Die Handlung des Films ist von Anfang auf mysteriös getrimmt. Der einsame, wortkarge Held mit undurchsichtiger Mission. Leider jedoch wirkt gerade dieser Mystery-Aspekt seltsam fehl am Platz. Eli scheint unverwundbar und was es mit dem Buch auf sich hat, erschließt sich schon alleine aufgrund des Filmtitels. Besonders das Ende des Films wirkt hier extrem aufgesetzt und gezwungen. Ja, man kann religiöse Schriften so oder so auslegen. Gutes oder Schlechtes mit ihnen bewirken. Keine Frage. Mich stört nicht der Grundgedanke des Films, sondern das reichlich platte Drehbuch. Ein fähigerer Autor hätte da wahrlich mehr herausholen können.

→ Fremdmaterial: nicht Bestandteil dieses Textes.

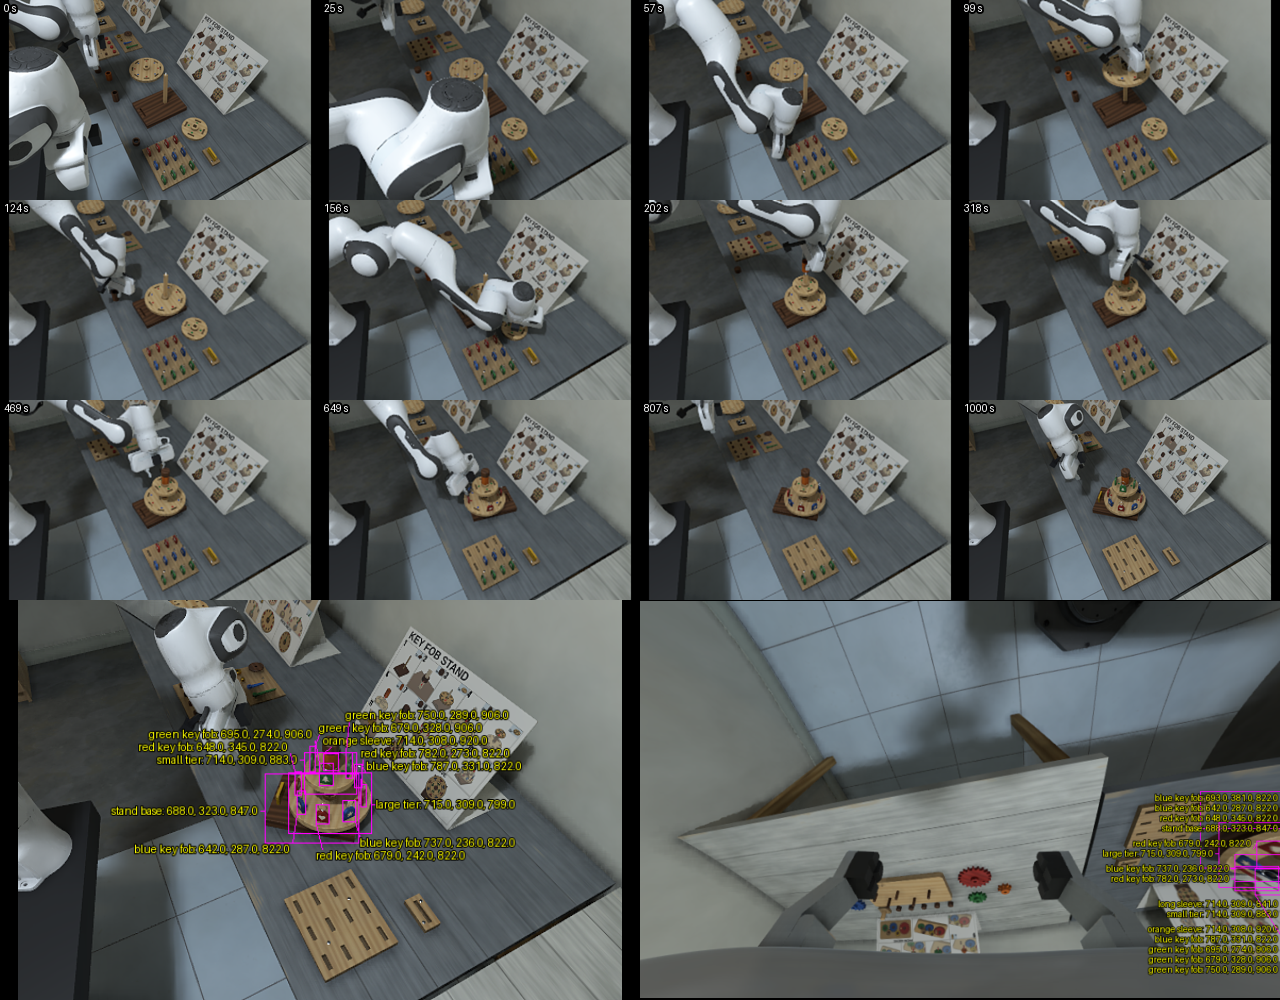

Richtig gut gefallen hat mir das westernartige Duell zwischen Eli (Denzel Washington) und Carnegie (Gary Oldman). Hier wird eine schöne Atmosphäre heraufbeschworen, die in ihren besten Momenten an die „Mad Max“-Trilogie erinnert, deren Qualität jedoch zu keinem Zeitpunkt erreicht wird. Trotz teils völlig überzeichneter Charaktere nimmt sich der Film viel zu ernst, was natürlich auch in seiner Thematik begründet ist. Dennoch hätte man da – nein, das Drehbuch ist wirklich nicht gelungen – etwas mehr Fingerspitzengefühl beweisen können.

Endzeitfans dürften, trotz seiner Schwächen, Spaß an dem Film haben. Die spärlich eingesetzte Action ist zwar fragwürdig, aber stets gut inszeniert. Leider ist die Geschichte größtenteils recht hanebüchen, was – besonders gegen Ende – ziemlich viel kaputt macht. Zum einmal Schauen kann man jedoch durchaus eine Empfehlung aussprechen. Man sollte sich nur nicht zu viel erwarten: 6/10 Punkte.